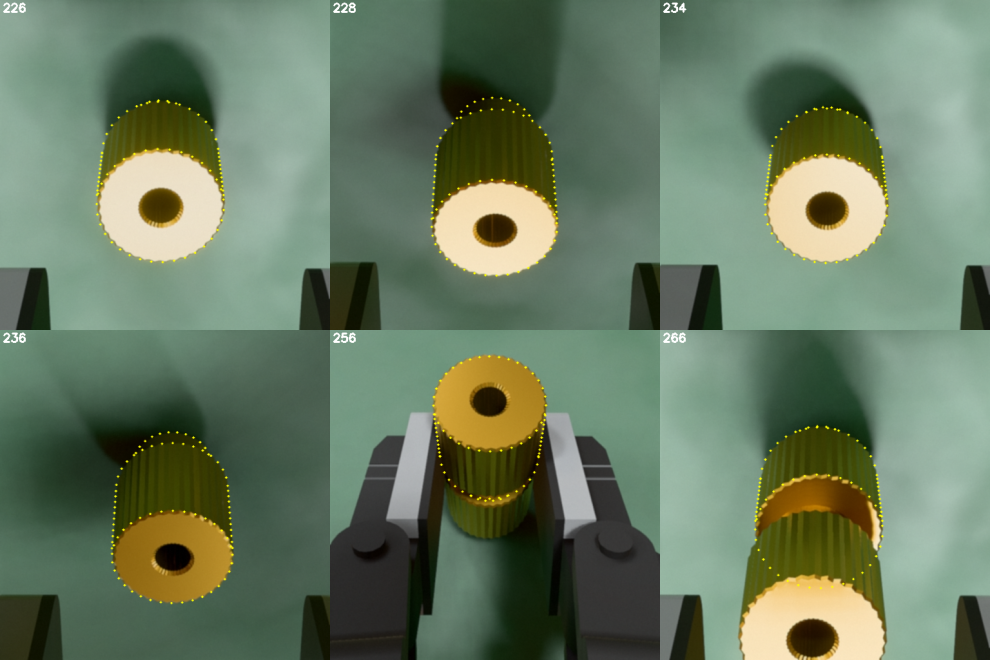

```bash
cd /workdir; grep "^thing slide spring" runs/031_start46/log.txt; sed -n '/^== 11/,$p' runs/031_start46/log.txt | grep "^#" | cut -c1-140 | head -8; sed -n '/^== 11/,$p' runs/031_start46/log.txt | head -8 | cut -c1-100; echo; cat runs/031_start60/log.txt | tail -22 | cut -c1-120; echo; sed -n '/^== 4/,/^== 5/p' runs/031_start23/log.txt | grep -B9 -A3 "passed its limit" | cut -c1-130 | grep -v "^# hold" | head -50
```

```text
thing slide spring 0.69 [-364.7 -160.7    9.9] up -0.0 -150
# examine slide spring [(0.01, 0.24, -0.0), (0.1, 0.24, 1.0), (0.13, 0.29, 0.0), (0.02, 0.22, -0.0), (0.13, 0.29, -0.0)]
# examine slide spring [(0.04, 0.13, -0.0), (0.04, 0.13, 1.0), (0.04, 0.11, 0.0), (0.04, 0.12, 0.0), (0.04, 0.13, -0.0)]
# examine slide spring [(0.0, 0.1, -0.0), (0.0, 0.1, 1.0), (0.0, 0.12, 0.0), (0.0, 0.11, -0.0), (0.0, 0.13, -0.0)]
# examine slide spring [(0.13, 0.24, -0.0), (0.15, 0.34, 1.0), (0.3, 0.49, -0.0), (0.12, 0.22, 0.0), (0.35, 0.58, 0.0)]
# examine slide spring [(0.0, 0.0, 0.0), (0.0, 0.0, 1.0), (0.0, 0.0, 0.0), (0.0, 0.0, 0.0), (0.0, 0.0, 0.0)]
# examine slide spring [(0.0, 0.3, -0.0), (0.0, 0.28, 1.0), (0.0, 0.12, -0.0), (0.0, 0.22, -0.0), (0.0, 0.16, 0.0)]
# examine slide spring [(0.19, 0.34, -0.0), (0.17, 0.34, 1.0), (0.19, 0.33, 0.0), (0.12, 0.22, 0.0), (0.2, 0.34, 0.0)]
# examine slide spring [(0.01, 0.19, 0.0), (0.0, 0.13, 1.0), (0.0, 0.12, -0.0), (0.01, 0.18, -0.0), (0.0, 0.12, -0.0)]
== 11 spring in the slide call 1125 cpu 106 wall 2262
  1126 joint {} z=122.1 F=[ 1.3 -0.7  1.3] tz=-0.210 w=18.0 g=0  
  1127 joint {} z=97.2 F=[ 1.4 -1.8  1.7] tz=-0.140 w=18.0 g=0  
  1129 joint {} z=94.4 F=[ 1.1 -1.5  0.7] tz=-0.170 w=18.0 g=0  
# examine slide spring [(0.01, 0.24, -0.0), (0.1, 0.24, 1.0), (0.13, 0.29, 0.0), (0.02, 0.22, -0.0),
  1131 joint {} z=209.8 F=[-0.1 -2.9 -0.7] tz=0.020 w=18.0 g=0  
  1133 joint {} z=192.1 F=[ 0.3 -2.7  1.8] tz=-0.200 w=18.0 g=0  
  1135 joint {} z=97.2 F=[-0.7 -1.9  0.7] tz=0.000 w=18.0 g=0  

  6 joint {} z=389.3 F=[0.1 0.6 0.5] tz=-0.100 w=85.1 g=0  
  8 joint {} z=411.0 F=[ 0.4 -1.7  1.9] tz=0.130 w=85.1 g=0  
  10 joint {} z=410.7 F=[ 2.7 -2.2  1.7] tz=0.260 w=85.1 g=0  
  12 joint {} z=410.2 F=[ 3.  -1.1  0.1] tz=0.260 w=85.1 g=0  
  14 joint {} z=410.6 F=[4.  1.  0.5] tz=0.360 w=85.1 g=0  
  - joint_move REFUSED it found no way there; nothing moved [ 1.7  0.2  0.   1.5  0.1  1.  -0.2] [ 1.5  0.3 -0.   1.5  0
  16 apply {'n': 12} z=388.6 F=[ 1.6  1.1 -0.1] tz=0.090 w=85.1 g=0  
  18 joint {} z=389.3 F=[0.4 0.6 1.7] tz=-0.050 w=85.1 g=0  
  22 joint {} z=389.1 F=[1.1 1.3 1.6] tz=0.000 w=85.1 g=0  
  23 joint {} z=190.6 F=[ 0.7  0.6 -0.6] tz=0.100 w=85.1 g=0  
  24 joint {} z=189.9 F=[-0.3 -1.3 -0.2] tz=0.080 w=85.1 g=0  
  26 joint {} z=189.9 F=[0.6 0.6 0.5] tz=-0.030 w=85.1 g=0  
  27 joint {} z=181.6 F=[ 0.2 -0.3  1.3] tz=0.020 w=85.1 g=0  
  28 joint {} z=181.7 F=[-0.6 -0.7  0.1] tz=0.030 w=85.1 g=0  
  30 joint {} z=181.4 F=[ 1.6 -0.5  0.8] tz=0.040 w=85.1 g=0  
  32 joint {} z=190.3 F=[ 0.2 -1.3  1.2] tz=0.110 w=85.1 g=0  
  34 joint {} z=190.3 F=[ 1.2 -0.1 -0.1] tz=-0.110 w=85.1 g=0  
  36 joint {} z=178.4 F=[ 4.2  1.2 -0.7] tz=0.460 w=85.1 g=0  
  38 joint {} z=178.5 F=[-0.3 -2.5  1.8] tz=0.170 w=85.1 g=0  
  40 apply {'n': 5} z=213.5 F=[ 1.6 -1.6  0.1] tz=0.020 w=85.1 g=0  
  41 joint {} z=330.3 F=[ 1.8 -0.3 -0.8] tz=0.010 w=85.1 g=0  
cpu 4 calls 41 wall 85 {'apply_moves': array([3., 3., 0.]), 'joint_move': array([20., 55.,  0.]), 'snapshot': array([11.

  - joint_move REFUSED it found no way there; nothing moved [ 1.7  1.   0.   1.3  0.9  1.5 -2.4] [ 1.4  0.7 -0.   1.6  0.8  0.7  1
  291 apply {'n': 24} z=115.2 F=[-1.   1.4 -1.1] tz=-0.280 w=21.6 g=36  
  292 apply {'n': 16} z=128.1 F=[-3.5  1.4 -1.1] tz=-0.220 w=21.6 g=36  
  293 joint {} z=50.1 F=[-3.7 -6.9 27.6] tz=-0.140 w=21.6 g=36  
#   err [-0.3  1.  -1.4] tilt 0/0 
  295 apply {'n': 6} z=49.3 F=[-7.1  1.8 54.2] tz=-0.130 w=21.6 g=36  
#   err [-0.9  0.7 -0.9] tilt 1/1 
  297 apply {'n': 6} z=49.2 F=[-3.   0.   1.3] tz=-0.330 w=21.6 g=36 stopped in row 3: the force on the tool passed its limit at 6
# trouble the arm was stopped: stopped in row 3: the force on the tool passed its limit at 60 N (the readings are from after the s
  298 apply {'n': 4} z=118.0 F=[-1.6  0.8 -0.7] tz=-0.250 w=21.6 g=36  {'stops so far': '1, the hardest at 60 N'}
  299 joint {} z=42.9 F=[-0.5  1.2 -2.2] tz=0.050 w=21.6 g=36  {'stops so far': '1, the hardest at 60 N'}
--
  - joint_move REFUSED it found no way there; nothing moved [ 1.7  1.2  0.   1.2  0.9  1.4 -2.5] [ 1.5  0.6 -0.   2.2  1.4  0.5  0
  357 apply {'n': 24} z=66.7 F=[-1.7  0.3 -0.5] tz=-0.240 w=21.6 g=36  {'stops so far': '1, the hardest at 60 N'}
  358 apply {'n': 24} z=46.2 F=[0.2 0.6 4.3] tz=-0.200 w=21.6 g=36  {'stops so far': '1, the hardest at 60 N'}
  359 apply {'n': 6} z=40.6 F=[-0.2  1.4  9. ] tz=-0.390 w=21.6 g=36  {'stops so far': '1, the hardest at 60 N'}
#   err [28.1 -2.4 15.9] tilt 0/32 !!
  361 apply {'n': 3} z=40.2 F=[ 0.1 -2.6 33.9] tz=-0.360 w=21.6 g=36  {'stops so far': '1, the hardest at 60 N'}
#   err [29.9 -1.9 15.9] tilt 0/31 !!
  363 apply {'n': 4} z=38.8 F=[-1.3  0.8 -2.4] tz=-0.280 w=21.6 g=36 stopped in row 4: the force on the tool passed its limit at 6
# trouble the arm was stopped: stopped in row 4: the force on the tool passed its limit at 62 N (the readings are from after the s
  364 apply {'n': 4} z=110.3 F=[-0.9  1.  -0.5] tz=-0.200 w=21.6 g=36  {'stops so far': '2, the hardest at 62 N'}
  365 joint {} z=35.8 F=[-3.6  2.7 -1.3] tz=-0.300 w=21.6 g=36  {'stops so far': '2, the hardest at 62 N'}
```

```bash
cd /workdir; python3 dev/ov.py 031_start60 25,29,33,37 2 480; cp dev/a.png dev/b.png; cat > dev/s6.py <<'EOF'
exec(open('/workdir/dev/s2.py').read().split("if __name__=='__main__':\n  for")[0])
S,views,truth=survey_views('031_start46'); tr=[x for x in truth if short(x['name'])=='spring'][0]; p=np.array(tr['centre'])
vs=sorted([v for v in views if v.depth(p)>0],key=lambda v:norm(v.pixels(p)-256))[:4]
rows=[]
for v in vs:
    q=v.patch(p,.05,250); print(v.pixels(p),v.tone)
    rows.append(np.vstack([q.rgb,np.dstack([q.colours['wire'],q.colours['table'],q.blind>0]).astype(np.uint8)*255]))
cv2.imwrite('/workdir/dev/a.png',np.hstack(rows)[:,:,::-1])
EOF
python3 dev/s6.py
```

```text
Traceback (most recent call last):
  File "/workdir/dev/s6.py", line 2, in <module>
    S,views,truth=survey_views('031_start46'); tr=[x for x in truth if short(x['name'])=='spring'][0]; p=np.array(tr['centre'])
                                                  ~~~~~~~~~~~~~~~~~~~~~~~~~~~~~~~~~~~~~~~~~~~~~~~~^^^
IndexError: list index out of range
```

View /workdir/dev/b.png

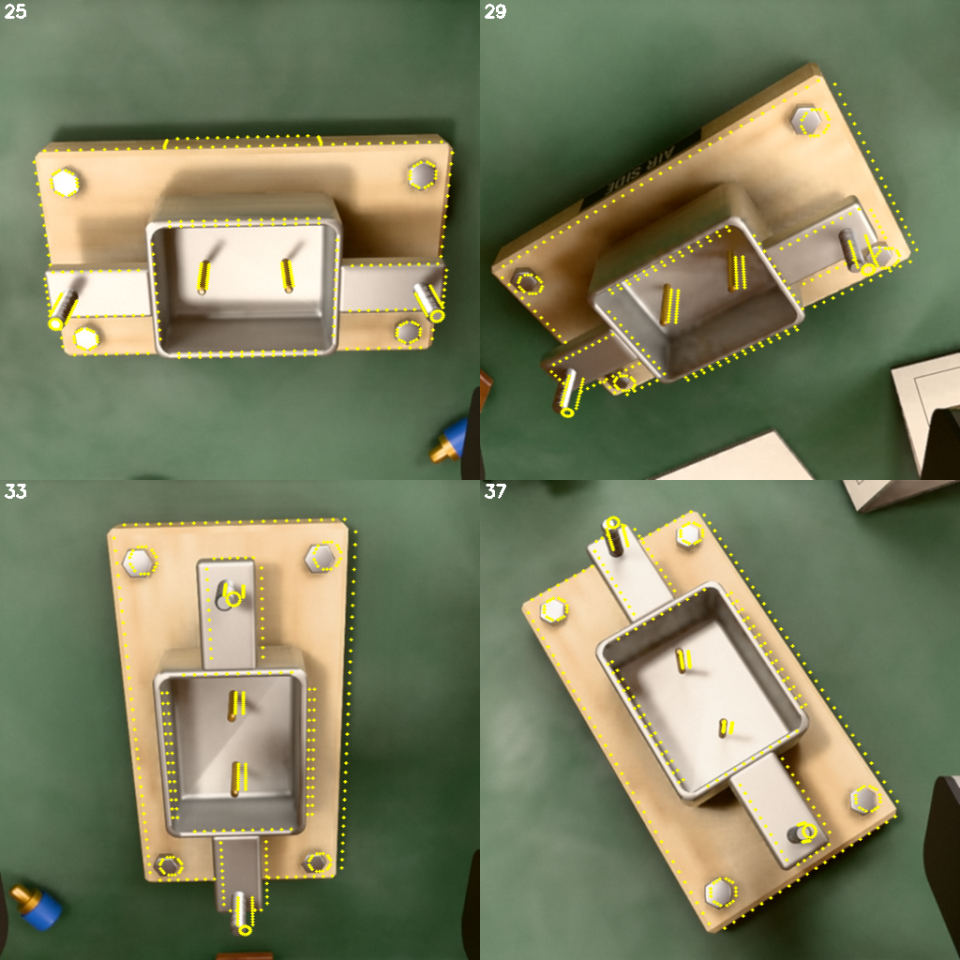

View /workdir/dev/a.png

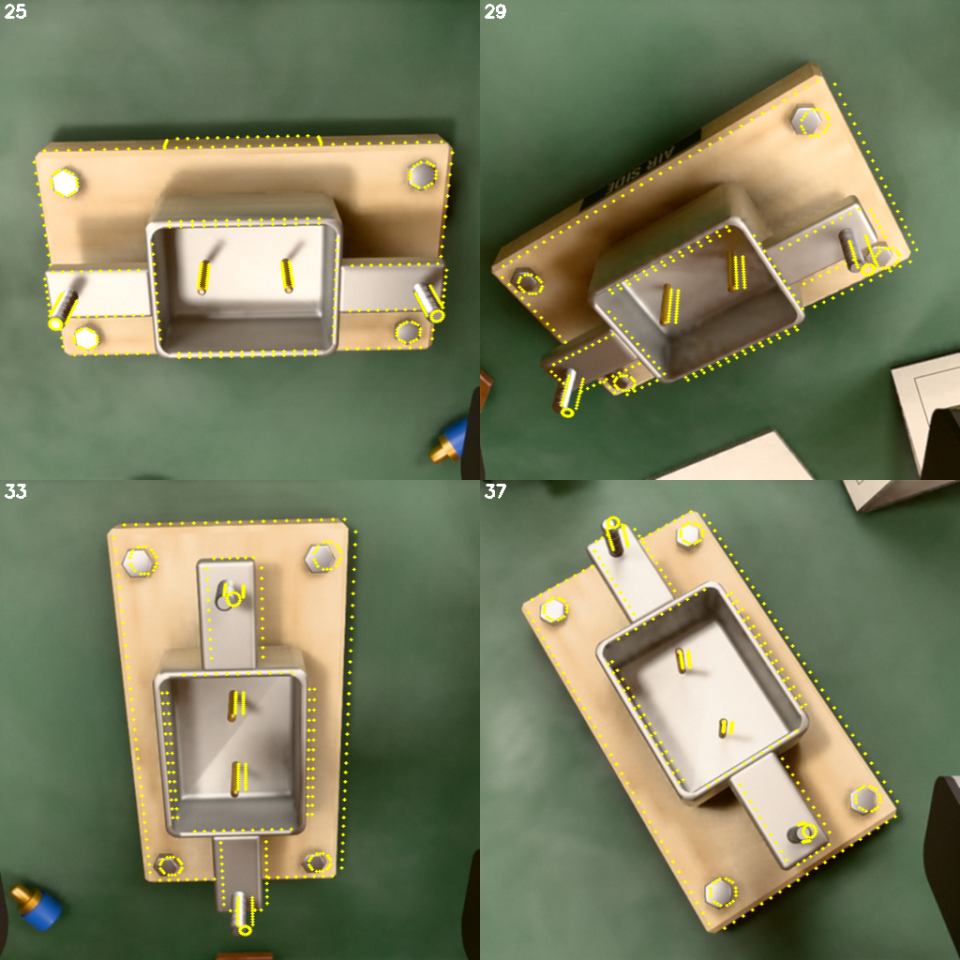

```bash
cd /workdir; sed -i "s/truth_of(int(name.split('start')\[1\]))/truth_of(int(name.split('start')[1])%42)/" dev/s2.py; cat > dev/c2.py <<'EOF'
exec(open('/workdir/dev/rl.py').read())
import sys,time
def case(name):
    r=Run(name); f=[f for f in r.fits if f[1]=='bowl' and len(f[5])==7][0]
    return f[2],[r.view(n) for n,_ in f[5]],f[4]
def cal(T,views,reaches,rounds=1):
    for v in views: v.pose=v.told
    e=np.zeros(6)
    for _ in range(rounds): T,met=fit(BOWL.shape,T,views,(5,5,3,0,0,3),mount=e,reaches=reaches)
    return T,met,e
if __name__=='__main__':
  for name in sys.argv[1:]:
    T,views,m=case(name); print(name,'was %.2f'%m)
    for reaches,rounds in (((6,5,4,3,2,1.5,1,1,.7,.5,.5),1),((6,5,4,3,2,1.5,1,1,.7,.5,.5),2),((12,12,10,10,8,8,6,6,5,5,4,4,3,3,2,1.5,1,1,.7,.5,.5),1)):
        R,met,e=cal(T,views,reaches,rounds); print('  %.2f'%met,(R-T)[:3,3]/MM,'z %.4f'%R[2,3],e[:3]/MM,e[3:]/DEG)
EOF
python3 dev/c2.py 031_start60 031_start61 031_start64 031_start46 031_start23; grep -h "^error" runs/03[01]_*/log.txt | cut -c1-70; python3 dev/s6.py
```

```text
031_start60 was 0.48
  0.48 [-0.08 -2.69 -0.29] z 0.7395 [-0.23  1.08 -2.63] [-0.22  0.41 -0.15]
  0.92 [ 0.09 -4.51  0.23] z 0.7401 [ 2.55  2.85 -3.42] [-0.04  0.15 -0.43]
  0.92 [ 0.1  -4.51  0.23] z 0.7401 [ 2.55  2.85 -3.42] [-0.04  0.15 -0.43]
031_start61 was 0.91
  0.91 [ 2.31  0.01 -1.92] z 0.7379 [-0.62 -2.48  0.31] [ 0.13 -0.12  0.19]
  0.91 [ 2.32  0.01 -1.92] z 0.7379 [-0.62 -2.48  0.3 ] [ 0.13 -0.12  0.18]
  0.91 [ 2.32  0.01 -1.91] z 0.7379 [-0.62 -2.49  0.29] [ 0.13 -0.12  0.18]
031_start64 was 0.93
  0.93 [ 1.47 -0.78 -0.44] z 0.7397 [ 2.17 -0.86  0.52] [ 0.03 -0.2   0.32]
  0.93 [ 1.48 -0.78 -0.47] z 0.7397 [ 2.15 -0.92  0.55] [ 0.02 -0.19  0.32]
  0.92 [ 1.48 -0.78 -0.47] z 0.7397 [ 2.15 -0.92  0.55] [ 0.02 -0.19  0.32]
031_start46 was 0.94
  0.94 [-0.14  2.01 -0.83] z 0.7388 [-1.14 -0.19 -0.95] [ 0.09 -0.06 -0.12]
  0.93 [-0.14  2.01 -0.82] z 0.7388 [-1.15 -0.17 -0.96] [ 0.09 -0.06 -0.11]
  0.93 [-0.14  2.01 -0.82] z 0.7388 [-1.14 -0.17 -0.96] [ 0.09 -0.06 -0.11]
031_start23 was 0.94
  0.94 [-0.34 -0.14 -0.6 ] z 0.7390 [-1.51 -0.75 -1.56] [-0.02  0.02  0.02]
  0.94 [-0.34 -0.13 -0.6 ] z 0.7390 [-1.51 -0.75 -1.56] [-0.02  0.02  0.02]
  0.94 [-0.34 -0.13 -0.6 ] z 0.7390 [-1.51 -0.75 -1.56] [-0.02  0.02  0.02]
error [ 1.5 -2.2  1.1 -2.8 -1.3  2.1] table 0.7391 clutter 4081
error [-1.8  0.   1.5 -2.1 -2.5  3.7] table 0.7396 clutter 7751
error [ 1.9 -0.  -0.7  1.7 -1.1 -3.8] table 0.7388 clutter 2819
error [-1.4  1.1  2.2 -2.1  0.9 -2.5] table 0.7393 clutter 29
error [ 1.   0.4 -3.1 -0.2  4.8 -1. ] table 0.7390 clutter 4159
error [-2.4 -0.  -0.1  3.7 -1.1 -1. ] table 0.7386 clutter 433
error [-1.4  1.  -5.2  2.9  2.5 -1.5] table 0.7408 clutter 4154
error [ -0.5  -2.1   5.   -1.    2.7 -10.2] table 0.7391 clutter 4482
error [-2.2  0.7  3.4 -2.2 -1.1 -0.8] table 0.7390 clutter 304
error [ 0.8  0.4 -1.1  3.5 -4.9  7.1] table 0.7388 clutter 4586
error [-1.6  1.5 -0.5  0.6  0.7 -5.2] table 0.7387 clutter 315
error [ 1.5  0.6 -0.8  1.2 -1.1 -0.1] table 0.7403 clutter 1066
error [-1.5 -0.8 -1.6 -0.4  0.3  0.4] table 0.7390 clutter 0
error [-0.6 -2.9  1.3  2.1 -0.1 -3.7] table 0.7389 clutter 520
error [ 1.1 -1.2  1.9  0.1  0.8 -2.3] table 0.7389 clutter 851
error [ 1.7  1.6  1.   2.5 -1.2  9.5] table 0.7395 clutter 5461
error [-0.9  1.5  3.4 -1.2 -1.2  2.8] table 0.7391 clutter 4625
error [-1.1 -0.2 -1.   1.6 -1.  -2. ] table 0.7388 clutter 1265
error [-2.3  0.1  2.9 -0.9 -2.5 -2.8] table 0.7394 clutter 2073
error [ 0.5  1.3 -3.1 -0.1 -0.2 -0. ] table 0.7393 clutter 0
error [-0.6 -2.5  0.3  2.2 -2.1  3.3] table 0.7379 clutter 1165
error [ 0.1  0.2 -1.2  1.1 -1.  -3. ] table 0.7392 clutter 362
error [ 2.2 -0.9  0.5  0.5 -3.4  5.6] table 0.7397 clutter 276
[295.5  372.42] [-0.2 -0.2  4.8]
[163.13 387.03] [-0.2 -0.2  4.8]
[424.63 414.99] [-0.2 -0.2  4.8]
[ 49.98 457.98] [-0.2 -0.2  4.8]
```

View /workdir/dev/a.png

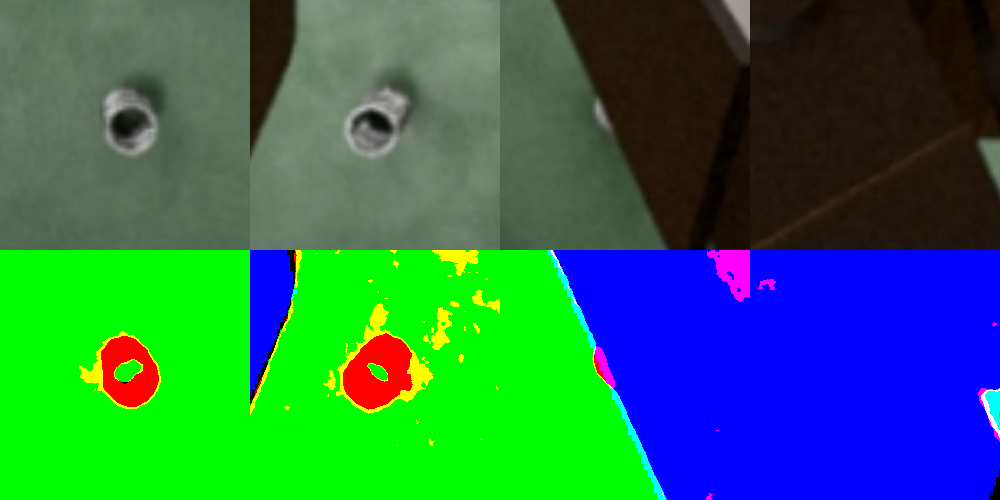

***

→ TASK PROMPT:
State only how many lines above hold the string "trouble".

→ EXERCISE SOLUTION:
2